Os especialistas explicam que sim, algumas plantas como a citronela têm compostos químicos que ajudam a afastar o Aedes, mas também listam três principais problemas desse tipo de repelente (veja mais detalhes abaixo):

  • Duração muito limitada de tempo e abrangência do efeito;
  • Risco de alergias no contato dessas plantas com a pele;
  • Baixa efetividade dos repelentes naturais em um contexto de epidemia.

Efeito repelente limitado

Apesar do efeito repelente natural, os especialistas explicam que essa propriedade é limitada e muito inferior aos repelentes industrializados, com eficácia aprovada pela Agência Nacional de Vigilância Sanitária (Anvisa).

Rafael Maciel de Freitas, chefe do Laboratório de Mosquitos Transmissores de Hematozoários do Instituto Oswaldo Cruz (IOC/Fiocruz), comenta que determinadas plantas que exalam um estímulo olfativo mais forte podem ser capazes de afastar o Aedes aegypti momentaneamente, mas o efeito não é duradouro.

“O efeito de repelência das plantas é temporal e espacialmente limitado. Se o cômodo for muito grande, por exemplo, ela não vai ser capaz de repelir totalmente o mosquito”, afirma.

Outro ponto importante é que a quantidade de plantas no ambiente, ainda que sejam de espécies com alguma propriedade repelente, não influencia na duração do efeito.

Maria Anice Sallum, professora do departamento de epidemiologia da Faculdade de Saúde Pública da USP, explica que as substâncias responsáveis por afastar o mosquito estão dentro dos tecidos das plantas e não ficam constantemente sendo dispersas no ambiente.

“Na planta, o efeito de repelência é baixo e o produto não está exatamente disponível no ar, não há um aerossol que espalha a substância no ambiente. Além disso, há outros compostos na própria planta que podem atrapalhar essa ação de afastar o mosquito”, detalha Maria Anice Sallum.

Ambos explicam que para ter uma eficácia maior, o ideal é que se extraia o óleo dessas plantas, processo que concentra e potencializa o efeito de repelência.

Risco para alergias

Além do efeito limitado que as plantas possuem como repelentes, seu uso inadequado pode trazer risco à saúde.

Rafael Freitas alerta que não há nenhuma evidência científica que comprove que esfregar essas plantas no corpo, por exemplo, aumente o efeito repelente e alerta para o perigo desse tipo de prática. “Além de não ajudar a afastar o mosquito, isso pode, inclusive, causar outros problemas, como urticárias e alguns tipos de alergia”, pontua.

A professora Maria Anice Sallum também comenta que, mesmo no caso dos óleos e extratos concentrados, é preciso ter cuidado.

“Ao comprar, é importante se certificar de que o produto é puro, sem ser diluído em nenhum tipo de álcool ou com a presença de outras essências.
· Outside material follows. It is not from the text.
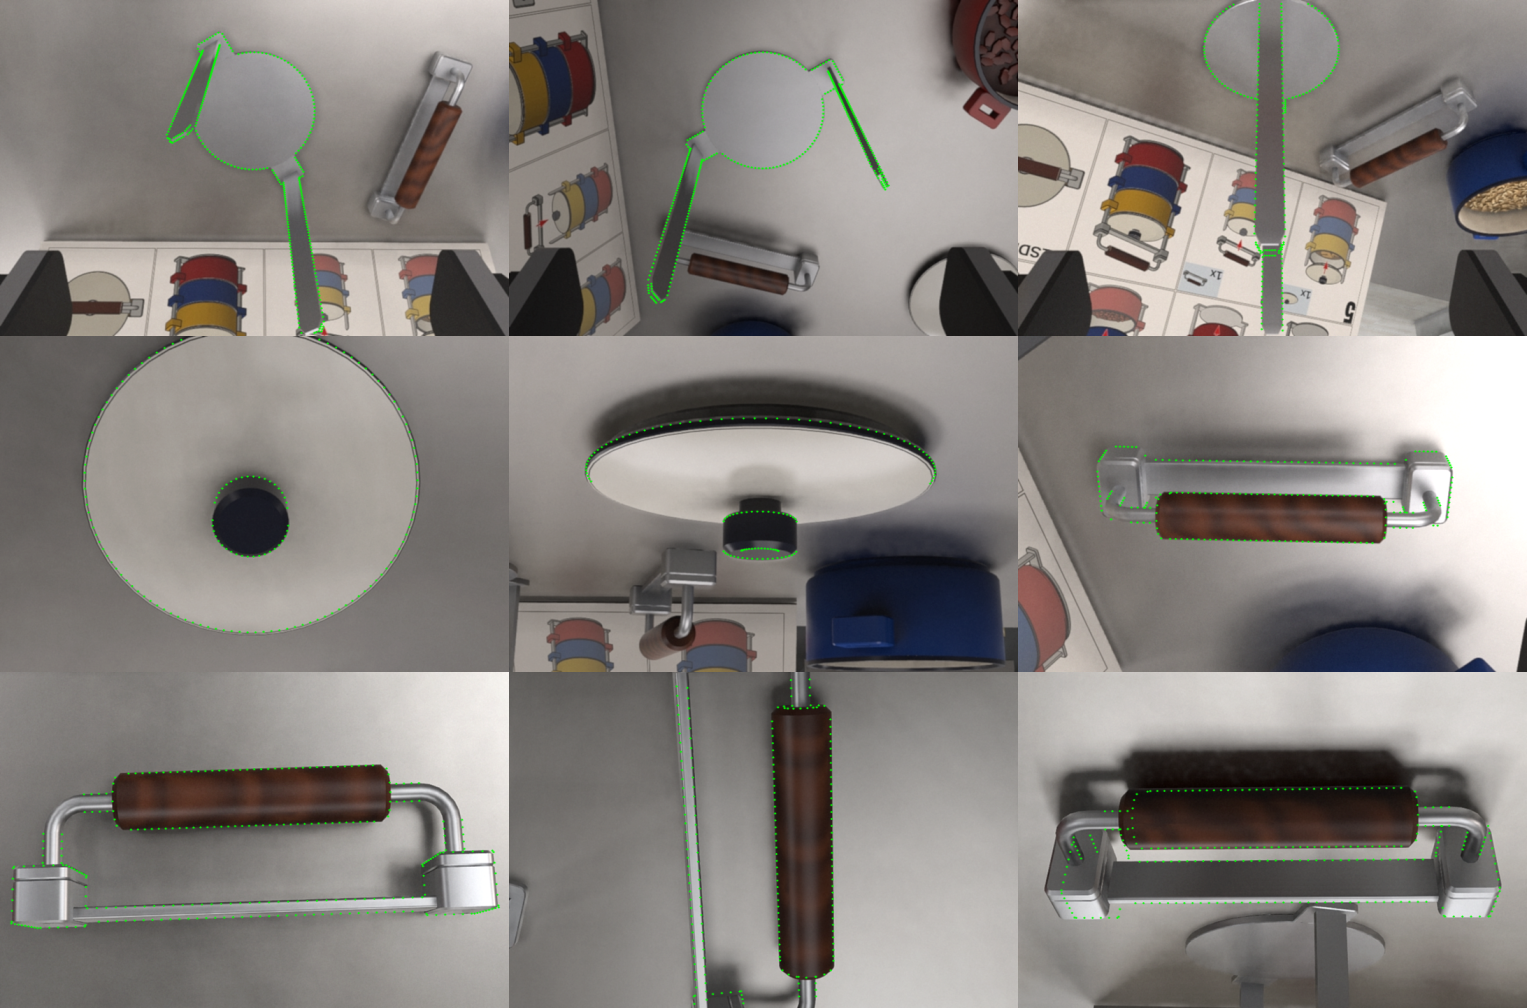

Isso influencia na efetividade do produto como repelente, além de poder causar algum tipo de reação”, analisa.

Combate aos criadouros

Mesmo podendo contribuir localmente para afastar os mosquitos, as plantas não têm um efeito repelente bom o suficiente para serem efetivas no combate da epidemia.
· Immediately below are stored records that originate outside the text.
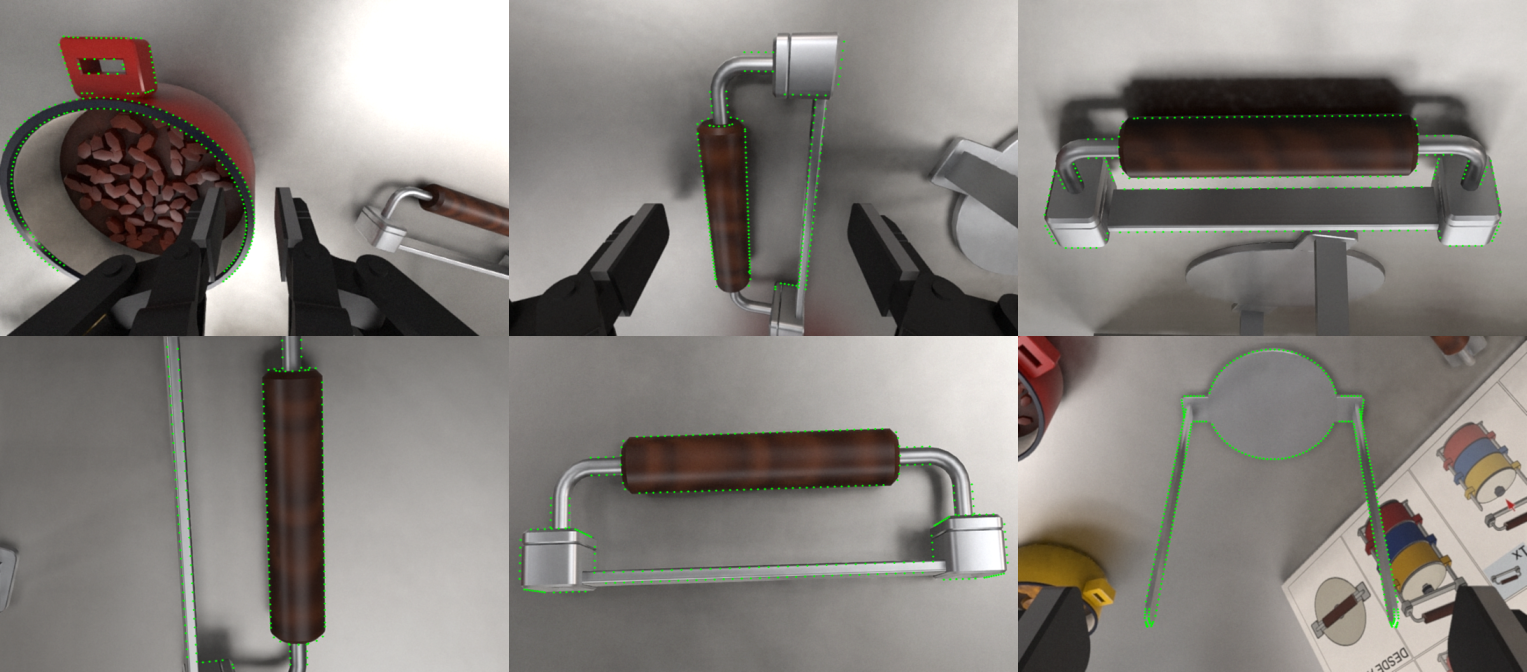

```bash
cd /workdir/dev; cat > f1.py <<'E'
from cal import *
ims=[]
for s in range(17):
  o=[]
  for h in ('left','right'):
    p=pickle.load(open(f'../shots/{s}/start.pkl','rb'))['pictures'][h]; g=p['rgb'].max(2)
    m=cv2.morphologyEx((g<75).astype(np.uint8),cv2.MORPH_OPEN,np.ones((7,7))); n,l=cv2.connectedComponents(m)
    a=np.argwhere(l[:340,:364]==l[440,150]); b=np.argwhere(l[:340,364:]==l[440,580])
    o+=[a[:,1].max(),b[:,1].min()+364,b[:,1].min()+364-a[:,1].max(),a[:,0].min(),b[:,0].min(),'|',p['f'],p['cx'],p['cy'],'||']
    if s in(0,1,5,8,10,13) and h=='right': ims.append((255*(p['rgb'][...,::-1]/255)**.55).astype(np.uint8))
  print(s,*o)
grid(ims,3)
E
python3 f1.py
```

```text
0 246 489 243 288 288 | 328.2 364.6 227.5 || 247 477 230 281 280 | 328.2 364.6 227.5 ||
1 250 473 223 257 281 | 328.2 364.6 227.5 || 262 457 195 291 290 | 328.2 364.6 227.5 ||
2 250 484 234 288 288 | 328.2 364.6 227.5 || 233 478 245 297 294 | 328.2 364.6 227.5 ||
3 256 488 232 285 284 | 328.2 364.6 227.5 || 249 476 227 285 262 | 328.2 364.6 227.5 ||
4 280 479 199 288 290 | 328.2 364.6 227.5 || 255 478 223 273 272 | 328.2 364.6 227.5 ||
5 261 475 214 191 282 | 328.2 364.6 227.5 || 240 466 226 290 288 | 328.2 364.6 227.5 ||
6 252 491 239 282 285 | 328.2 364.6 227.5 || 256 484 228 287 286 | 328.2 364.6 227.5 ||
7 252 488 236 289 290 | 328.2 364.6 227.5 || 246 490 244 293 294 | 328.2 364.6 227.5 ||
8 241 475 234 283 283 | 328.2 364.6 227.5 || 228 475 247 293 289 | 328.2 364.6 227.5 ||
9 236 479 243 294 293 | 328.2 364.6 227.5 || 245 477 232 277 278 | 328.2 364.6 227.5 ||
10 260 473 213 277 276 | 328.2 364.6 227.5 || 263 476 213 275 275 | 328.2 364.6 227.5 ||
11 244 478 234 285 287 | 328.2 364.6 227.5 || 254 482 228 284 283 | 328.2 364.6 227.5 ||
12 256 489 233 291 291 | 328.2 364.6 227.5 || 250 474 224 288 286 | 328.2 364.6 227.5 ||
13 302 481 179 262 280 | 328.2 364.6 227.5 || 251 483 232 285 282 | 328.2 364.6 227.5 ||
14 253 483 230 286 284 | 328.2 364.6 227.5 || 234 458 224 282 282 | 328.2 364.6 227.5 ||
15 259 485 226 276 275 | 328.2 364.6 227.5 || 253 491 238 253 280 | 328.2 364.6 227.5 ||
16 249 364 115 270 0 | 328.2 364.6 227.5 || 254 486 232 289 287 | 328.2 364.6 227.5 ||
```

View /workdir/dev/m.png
“Apesar de existirem plantas que têm essa função de repelência, pensando na situação de transmissão atual, as plantas não substituem os inseticidas, os repelentes sintéticos e as ações de combate dos criadouros”, pondera Maria Anice.

Os especialistas explicam que o controle epidemiológico está, na realidade, muito mais atrelado a combater a reprodução acelerada do mosquito do que a matar a forma adulta do Aedes.
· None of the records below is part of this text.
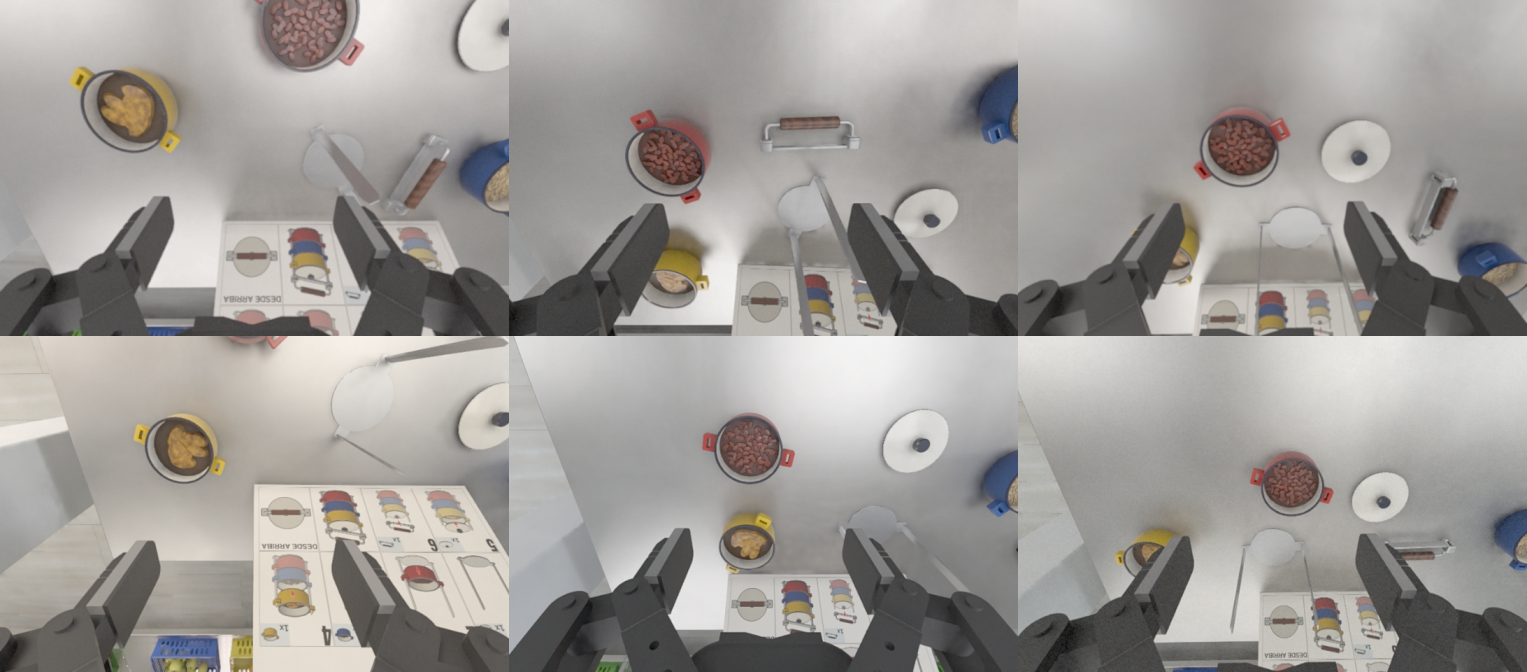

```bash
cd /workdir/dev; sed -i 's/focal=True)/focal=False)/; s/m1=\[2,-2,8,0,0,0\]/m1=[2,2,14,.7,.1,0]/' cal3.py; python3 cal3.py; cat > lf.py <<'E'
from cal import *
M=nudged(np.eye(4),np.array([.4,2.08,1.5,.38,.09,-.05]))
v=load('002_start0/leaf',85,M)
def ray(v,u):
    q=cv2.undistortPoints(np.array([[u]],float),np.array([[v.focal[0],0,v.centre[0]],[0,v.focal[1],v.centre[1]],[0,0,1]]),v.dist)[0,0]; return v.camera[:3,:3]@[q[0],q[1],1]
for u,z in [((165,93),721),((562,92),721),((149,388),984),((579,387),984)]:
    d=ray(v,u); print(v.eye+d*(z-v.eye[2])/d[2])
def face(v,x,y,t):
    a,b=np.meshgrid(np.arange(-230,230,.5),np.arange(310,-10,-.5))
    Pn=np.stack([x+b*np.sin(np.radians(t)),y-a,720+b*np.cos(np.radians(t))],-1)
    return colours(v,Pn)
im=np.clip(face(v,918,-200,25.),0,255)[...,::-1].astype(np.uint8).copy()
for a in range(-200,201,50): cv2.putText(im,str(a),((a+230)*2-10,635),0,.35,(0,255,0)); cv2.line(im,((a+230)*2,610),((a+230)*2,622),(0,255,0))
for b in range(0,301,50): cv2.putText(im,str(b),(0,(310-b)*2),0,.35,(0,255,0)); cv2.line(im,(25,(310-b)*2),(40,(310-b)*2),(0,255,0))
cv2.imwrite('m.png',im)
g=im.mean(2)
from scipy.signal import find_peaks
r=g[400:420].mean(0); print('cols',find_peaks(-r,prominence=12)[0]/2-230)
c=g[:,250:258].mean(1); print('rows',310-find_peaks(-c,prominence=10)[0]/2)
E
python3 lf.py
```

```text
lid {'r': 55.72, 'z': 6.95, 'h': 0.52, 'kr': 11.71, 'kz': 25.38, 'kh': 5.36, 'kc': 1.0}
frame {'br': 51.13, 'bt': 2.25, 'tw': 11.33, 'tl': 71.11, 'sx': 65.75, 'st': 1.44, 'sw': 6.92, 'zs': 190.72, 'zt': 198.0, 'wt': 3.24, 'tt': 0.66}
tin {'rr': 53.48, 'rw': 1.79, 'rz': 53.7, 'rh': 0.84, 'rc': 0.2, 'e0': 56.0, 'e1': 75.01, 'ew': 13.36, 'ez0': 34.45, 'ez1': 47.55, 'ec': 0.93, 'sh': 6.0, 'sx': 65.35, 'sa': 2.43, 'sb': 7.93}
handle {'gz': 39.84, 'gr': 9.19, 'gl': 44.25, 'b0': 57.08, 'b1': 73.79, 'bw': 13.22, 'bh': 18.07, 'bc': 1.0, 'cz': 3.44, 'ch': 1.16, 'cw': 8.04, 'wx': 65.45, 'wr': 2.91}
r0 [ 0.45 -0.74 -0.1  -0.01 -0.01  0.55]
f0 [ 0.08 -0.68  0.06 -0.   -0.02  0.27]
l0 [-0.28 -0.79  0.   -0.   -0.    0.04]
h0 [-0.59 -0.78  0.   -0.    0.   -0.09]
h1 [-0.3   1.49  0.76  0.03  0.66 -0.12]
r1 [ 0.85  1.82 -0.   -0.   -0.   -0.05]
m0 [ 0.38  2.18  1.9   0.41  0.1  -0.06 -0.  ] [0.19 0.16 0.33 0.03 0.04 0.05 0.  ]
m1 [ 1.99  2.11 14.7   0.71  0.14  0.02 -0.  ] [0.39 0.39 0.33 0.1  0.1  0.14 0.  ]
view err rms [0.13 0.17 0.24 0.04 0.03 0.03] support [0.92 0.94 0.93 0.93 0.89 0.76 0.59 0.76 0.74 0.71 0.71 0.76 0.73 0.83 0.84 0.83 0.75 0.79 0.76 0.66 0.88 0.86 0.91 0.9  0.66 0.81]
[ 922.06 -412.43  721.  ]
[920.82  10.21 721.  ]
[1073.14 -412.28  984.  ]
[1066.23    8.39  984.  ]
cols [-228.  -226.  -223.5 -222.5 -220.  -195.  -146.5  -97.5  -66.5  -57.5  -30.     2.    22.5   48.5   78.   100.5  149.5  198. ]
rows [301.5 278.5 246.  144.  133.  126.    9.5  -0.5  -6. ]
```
Para isso, reforçam os alertas para que as pessoas verifiquem, ao menos uma vez na semana, se há água parada nos pratinhos das plantas ou em outros possíveis criadouros dentro de casa.

“A repelência é uma solução paliativa. Você não vai matar o mosquito, vai somente afastá-lo. Vale muito mais à pena fazer o monitoramento na casa para eliminar criadouros, porque essa sim é uma solução duradoura”, compara Rafael Freitas.